Richard menuturkan bahwa hubungan ini bisa berlangsung langgeng dalam jangka waktu yang lama karena sikap para pelaut dari Makassar yang bersahabat dan memberi manfaat yang signifikan dalam kehidupan masyarakat Yolngu di pesisir pantai Arnhem Land. Sikap seperti ini, lanjutnya, yang tidak ditemukan pada para pelaut Eropa ketika tiba di benua Australia.
“Ketika Makassar datang dan pergi selama beberapa abad, mereka menghormati kekuasaan suku Yolngu. Para pelaut Makassar hanya berada di sekitar pantai setelah berlabuh. Di tempat ini mereka menunggu para juragan Yolngu untuk bernegosiasi dalam hubungan dagang mereka. Hanya ada beberapa saja ketidaksepakatan yang kemudian menjadi perkelahian dalam hubungan dagang selama berabad-abad,” ucap Richard.
Namun, pada suatu musim hujan, saat mereka sudah menyiapkan teripang dan segala hasil laut yang menjadi komoditas perdagangan tanah Arnhem, para penduduk asli ini harus menerima kenyataan bahwa para pelaut Makassar tak akan pernah datang lagi.
Kisah mesra mereka harus berakhir setelah pemerintah Australia pada awal abad ke-19 mewajibkan setiap pelaut untuk memiliki izin dan membayar semacam pajak jika hendak memancing atau memanen teripang di kawasan Australia.

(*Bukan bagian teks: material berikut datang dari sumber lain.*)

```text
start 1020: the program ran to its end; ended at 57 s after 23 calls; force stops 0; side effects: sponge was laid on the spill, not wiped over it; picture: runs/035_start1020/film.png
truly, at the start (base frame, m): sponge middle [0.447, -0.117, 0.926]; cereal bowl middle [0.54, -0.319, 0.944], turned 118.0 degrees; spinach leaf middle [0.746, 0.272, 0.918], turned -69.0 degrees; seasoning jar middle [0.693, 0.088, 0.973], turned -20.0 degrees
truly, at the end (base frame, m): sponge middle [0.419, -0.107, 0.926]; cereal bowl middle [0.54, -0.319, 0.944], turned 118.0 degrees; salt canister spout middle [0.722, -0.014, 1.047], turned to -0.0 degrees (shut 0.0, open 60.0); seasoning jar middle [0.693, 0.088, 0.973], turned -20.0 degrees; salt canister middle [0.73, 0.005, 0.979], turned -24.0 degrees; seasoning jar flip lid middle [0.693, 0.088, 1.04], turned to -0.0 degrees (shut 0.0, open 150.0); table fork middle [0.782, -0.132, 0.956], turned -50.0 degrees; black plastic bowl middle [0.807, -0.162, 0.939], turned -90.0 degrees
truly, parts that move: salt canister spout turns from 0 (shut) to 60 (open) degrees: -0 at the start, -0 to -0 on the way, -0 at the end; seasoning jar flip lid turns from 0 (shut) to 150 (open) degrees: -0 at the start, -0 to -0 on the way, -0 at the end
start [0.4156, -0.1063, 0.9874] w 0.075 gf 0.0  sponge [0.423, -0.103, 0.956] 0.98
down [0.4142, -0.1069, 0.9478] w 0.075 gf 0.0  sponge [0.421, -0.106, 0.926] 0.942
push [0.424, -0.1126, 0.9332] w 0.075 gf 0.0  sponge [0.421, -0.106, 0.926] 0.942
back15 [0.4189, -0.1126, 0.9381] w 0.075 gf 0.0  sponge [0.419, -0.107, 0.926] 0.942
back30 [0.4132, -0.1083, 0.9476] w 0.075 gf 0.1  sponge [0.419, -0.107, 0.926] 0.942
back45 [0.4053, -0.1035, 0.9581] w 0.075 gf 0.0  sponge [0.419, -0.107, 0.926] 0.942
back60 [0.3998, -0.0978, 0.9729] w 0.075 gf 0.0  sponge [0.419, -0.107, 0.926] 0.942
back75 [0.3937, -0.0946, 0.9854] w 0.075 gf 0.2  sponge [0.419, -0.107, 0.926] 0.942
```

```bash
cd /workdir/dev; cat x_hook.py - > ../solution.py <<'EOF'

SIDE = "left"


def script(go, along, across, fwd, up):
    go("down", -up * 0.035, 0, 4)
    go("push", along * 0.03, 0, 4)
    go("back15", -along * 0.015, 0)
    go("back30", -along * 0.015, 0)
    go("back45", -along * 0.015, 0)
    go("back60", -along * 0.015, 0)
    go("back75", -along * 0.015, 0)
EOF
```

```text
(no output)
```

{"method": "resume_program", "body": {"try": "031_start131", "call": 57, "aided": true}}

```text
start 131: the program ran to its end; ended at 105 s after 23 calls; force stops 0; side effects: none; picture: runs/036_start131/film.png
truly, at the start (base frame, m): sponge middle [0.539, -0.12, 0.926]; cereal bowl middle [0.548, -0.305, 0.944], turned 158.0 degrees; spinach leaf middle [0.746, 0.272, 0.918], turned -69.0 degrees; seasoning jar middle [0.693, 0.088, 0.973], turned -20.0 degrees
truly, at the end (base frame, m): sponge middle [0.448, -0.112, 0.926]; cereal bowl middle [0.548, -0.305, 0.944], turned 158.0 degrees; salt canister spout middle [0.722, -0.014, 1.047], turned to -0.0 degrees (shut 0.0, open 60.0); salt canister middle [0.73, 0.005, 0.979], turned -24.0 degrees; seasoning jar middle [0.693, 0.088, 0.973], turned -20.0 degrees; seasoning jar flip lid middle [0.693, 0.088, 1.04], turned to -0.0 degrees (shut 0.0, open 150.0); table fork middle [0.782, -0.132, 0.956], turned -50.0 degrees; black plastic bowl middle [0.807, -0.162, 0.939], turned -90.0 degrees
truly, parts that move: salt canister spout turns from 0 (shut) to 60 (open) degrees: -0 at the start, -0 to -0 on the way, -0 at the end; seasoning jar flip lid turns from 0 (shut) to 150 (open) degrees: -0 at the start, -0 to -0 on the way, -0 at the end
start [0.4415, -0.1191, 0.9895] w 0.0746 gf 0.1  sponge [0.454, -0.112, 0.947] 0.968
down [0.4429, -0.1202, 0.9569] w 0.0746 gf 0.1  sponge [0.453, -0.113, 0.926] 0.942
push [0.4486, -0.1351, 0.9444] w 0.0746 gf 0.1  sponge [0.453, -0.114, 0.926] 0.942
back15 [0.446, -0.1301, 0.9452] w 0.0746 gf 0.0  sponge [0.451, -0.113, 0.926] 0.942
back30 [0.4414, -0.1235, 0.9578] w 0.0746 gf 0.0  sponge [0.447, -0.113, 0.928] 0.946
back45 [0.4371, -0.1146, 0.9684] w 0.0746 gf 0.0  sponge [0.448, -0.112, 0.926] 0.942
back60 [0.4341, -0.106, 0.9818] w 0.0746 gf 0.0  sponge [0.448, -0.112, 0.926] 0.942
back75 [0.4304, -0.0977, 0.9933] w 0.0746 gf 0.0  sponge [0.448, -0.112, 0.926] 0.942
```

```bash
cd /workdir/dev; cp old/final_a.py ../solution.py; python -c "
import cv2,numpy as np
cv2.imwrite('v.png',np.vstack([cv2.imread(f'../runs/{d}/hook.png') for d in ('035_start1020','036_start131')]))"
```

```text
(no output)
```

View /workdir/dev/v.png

“Ada kabar bahwa sejumlah nakhoda dari Makassar sudah diberi tahu bahwa mereka tidak bisa lagi datang karena Balanda (sebutan penduduk asli untuk bangsa Eropa) yang ada di Pelabuhan Darwin tidak mengizinkan mereka berlabuh. Sejumlah tetua Yolngu ingat betul bagaimana ayah atau kakek mereka berurai air mata ketika para nakhoda dari Makassar itu menyampaikan kabar ini,” tutur Richard.

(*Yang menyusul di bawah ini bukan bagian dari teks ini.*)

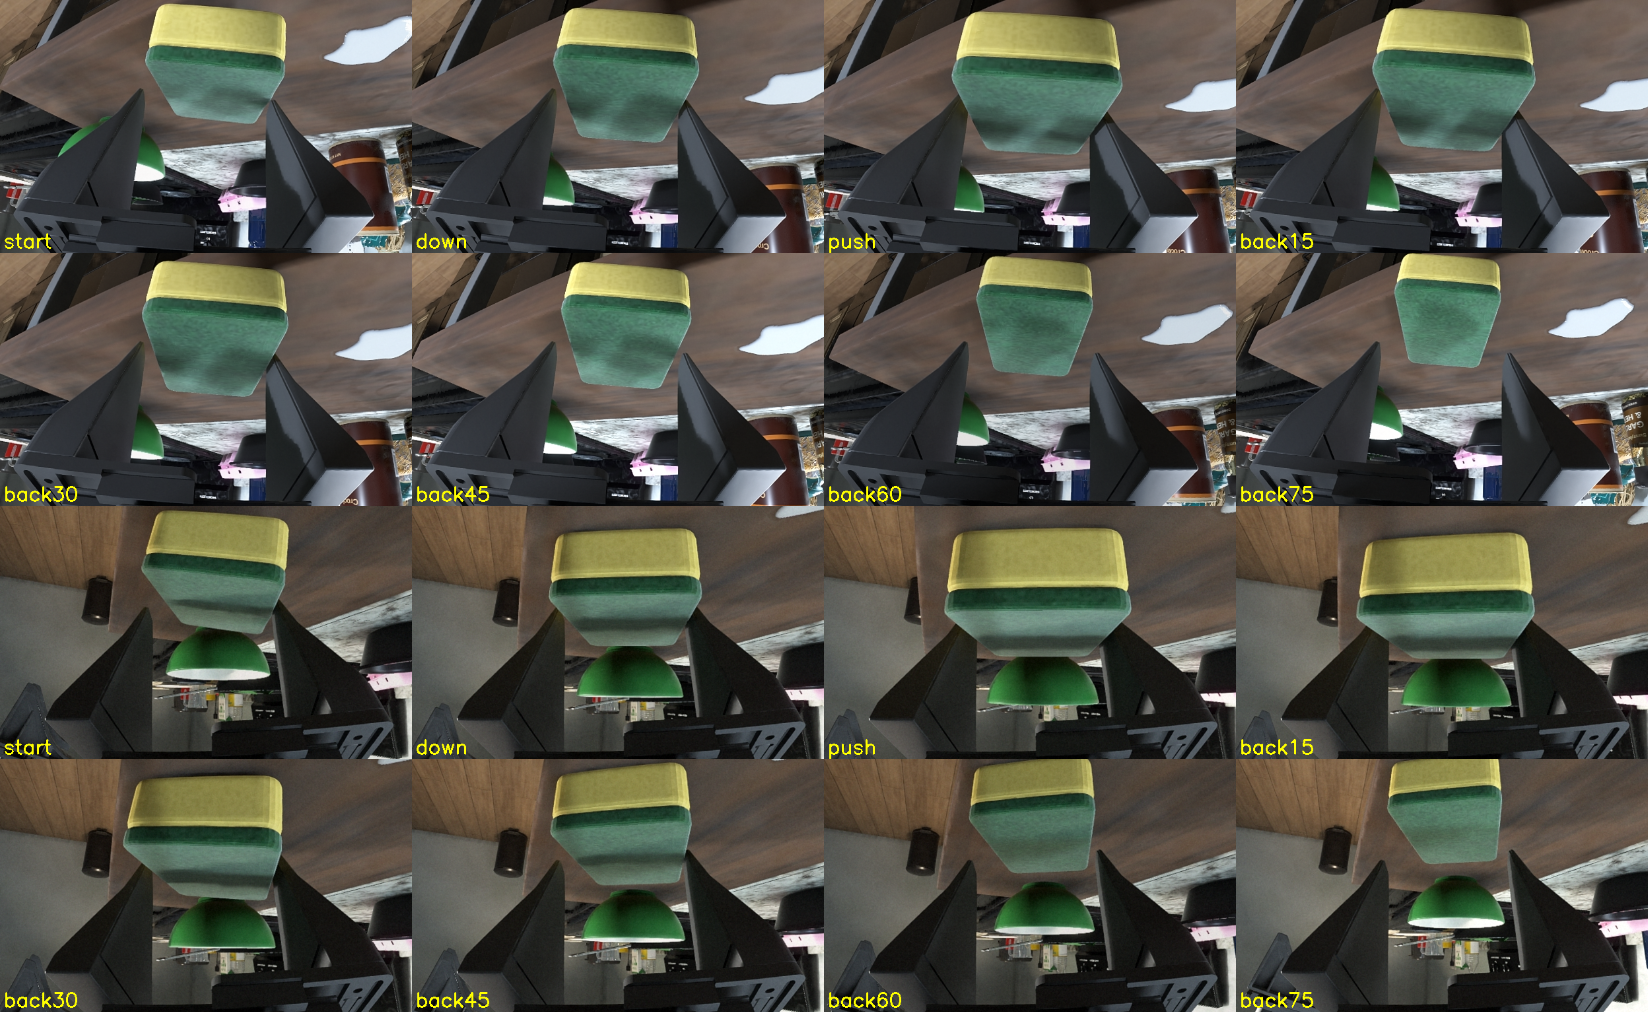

“Banyak penduduk Yolngu yang mengecam cerita itu. Mereka mengatakan ‘siapa Balanda-balanda itu? Mereka tak ada urusan dengan perjanjian kerja sama yang resmi antara klan kita dan pelaut dari Makassar’,” tambahnya kemudian.
Sejak saat itu, mulai tahun 1906, tak ada lagi pinisi yang datang ke Arnhem Land. Kehidupan menjadi sulit bagi penduduk Yolngu ketika perdagangan dengan pelaut Makassar berhenti.
Memang ada kapal-kapal baru yang datang dan pergi di perairan Arnhem Land yang kini termasuk dalam negara bagian Northern Territory, Australia. Namun, bukannya untuk berdagang seperti pelaut Makassar, mereka malah mencuri.
Segalanya telah berubah….

dok.Richard Trudgen Peta rute perjalanan pinisi yang berisi para pelaut dari Makassar menuju perairan Arnhem Land di timur laut Australia seperti yang tercantum dalam buku "Why Warriors Lie Down and Die" karya Richard Ian Trudgen, pendiri dan pimpinan Aboriginal Resource Development Services (ARDS).